8. August 2018

Grünes Licht für durchgängiges Tempo 30

Menschen mit Tempo 30 Schild
Der Einsatz von Feudenheimer Bürgern hatte Erfolg. Der Petitionsausschuss hat ihr Anliegen bestätigt. Nun ist der Landtag an der Reihe. Foto: zg

Feudenheim

Eine Initiative Feudenheimer Bürgerinnen und Bürger hatte im vergangenen Jahr eine Petition beim Petitionsausschuss im Landtag von Baden-Württemberg eingereicht, der wiederum den Mannheimer SPD-Abgeordneten Dr. Boris Weirauch als Berichterstatter benannt hatte.

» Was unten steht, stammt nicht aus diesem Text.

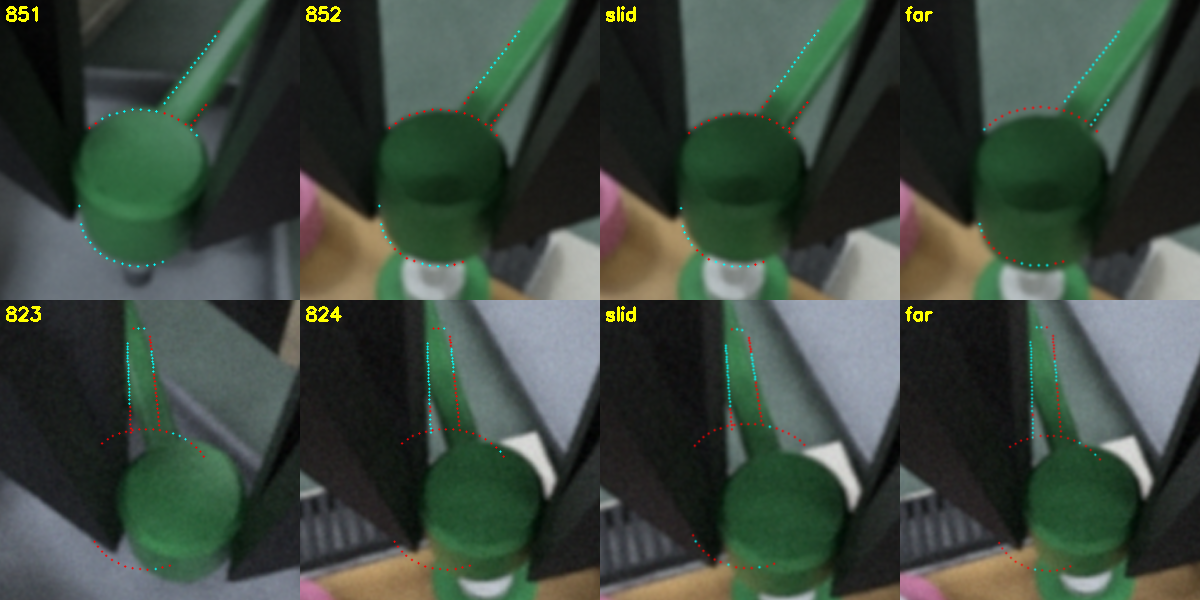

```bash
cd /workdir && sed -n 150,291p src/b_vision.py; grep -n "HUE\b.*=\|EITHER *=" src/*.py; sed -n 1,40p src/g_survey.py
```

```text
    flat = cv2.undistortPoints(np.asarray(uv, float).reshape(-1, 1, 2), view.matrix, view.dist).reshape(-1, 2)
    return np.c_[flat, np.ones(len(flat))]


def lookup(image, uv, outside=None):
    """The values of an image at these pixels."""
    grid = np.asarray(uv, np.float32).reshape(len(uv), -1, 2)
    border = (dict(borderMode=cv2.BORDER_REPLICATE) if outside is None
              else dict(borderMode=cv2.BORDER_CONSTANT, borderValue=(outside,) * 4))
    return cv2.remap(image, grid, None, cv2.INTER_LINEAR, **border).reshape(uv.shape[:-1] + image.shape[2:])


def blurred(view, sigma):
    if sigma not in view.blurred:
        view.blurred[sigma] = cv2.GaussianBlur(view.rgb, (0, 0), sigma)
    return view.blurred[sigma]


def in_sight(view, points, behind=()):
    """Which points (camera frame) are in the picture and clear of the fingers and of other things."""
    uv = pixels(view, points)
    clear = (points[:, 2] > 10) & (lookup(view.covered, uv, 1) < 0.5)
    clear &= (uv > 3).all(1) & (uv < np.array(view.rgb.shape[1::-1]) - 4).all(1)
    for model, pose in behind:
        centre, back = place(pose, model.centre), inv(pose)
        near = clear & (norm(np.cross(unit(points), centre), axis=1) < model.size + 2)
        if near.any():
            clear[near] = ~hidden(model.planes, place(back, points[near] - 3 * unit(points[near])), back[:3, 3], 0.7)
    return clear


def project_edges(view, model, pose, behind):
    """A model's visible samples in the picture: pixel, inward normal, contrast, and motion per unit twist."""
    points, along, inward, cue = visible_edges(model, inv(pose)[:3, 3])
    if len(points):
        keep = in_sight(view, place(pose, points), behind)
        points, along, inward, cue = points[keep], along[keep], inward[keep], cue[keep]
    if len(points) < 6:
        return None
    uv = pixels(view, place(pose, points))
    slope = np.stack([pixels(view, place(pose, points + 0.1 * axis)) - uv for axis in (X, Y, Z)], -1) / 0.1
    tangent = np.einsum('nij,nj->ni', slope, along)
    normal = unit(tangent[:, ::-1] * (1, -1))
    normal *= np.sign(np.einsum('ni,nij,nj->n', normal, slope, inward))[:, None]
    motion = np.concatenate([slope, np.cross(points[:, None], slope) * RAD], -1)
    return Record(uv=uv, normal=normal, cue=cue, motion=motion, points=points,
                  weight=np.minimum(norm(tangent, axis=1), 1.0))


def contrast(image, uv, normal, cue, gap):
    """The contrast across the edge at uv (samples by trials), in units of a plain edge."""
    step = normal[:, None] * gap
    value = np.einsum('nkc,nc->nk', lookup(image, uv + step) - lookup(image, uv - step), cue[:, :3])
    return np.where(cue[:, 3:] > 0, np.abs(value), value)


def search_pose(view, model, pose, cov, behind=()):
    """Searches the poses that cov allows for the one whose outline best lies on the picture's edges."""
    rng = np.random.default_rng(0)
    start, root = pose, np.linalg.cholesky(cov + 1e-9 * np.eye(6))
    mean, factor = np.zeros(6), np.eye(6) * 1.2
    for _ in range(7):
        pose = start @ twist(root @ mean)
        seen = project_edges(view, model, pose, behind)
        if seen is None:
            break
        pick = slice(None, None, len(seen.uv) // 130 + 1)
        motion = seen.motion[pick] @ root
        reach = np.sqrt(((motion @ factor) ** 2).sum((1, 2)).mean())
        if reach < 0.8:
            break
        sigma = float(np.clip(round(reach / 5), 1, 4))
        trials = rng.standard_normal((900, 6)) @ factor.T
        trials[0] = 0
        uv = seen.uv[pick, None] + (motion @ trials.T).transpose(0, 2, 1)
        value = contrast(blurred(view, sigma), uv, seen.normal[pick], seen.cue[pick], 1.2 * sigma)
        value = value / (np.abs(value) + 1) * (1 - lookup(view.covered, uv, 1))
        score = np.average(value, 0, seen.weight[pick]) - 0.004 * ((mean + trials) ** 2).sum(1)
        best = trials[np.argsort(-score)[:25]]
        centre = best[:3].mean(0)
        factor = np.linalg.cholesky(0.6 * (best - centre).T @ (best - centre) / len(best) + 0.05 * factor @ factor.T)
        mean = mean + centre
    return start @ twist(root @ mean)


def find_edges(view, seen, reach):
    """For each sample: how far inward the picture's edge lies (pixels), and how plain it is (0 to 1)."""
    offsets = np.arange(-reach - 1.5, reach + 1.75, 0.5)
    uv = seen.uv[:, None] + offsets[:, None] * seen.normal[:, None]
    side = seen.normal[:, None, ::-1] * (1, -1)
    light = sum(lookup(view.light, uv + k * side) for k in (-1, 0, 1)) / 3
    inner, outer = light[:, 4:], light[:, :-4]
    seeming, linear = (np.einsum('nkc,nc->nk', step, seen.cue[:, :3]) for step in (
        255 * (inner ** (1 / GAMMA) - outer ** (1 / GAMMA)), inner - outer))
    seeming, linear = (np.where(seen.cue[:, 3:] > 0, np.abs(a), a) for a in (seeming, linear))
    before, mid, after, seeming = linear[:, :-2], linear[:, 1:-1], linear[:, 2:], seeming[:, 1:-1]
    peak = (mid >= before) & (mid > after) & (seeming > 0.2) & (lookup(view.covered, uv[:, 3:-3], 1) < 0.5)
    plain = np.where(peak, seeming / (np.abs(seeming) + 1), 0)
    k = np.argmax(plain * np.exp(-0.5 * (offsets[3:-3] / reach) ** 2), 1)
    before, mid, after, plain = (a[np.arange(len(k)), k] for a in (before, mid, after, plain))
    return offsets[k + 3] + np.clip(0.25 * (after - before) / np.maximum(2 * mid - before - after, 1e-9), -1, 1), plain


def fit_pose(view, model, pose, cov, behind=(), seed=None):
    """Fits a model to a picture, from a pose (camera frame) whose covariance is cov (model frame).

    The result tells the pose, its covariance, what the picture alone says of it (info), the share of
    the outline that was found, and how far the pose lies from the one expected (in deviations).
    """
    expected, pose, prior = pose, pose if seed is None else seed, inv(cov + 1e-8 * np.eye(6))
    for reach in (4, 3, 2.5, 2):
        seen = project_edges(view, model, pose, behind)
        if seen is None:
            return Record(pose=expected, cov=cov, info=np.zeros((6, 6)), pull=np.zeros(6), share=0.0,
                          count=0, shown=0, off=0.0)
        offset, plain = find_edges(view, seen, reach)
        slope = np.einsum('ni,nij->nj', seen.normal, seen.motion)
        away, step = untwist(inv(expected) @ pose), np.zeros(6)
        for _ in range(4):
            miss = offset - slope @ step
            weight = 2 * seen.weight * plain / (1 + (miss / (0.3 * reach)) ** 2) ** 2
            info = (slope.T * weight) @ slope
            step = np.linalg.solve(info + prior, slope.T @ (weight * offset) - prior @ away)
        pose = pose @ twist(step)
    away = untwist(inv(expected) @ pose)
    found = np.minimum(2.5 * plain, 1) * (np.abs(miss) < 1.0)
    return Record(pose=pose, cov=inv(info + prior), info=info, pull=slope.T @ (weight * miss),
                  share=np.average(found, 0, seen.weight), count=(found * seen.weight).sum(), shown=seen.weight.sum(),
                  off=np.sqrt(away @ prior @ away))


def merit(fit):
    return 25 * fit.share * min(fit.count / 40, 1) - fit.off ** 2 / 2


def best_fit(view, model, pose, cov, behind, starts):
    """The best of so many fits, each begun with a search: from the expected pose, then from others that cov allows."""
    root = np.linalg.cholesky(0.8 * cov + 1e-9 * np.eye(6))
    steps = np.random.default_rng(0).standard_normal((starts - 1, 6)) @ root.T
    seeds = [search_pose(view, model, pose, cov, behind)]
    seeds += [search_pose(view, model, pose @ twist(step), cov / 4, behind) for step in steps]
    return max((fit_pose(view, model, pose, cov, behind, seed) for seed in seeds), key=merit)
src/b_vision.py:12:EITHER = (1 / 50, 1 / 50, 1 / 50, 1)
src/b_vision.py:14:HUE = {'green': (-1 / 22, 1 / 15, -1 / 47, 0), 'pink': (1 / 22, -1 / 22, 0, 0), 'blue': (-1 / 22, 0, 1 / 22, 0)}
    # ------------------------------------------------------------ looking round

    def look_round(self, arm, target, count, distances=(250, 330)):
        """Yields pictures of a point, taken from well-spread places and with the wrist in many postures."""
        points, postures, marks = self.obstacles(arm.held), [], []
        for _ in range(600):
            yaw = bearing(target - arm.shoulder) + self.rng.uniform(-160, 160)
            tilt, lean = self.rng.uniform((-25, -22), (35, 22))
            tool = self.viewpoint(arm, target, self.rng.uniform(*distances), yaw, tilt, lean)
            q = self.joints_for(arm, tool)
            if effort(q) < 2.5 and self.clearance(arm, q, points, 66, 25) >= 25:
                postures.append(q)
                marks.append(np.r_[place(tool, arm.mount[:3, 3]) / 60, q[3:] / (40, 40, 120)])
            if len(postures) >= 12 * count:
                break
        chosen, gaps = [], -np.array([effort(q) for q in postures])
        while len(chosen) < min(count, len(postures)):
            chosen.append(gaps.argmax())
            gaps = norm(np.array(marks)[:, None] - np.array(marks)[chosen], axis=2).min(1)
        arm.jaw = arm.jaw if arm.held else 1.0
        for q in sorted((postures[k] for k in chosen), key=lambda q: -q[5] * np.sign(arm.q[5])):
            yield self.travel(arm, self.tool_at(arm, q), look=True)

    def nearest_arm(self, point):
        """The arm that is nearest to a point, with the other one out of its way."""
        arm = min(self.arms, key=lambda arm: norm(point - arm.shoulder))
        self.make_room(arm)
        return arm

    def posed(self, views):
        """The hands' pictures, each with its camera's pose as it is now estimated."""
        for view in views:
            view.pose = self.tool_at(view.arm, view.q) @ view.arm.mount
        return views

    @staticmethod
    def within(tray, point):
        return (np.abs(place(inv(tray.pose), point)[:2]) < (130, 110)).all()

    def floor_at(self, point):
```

Die Initiative hatte bemängelt, dass der Verkehrslärm auf der Feudenheimer Hauptstraße insbesondere tagsüber unzumutbar sei. Wie Weirauch nun in einer Pressemitteilung informiert, habe der Petitionsausschuss nach eingehender Prüfung den Vorschlag einstimmig angenommen, die Stadt Mannheim aufzufordern, die Geschwindigkeitsbeschränkung auf Tempo 30 in der Feudenheimer Hauptstraße im Rahmen eines zweijährigen Modellversuchs auch tagsüber einzuführen.

„Das ist eine gute Entscheidung, die sich positiv auf das Leben der Bürgerinnen und Bürger in Feudenheim auswirken wird“, erklärt Weirauch. „Der Einsatz der Bürgerinitiative für weniger Verkehrslärm auf der Hauptstraße hat sich wirklich gelohnt.“ 

Er teilt mit, dass dem Beschluss des Petitionsausschusses eine Stellungnahme des Verkehrsministeriums zugrunde liegt, nach der die Stadt Mannheim wegen der Überschreitung der zulässigen Dezibel-Grenze handeln müsse.

Für Lärm in allgemeinen Wohngebieten sind Grenzwerte von 70 dB(A) tagsüber und 60 dB(A) nachts zulässig, jedoch stellt das Ministerium offenbar nach Maßgabe eigener Untersuchungen für den betreffenden Abschnitt der Feudenheimer Hauptstraße (Ortseinfahrt Am Aubuckel bis Sankt-Peter-und-Paul-Straße) Lärmwerte von 76 bis 81 dB(A) fest.

Weirauch hält eine durchgängige Geschwindigkeitsbeschränkung auch tagsüber für angemessen, da es eine gut befahrbare Umgehungsstraße gebe, auf die der Verkehr umgelenkt werden könne.

Die bisherige Argumentation der Stadt Mannheim, wonach eine durchgängiges Tempo 30 zu einer unverhältnismäßigen Verlangsamung des ÖPNV führe, begegnet das Verkehrsministerium damit, dass nach der Straßenverkehrsordnung für die öffentlichen Verkehrsmittel eine Ausnahme ermöglicht werden könne.

Nach der parlamentarischen Sommerpause wird aller Voraussicht nach das Landtagsplenum den Beschluss des Petitionsausschusses bestätigen; spätestens dann, so Weirauch, müsse die Mannheimer Stadtverwaltung handeln: „Besser wäre es natürlich, die Stadt würde schon früher Abhilfe schaffen.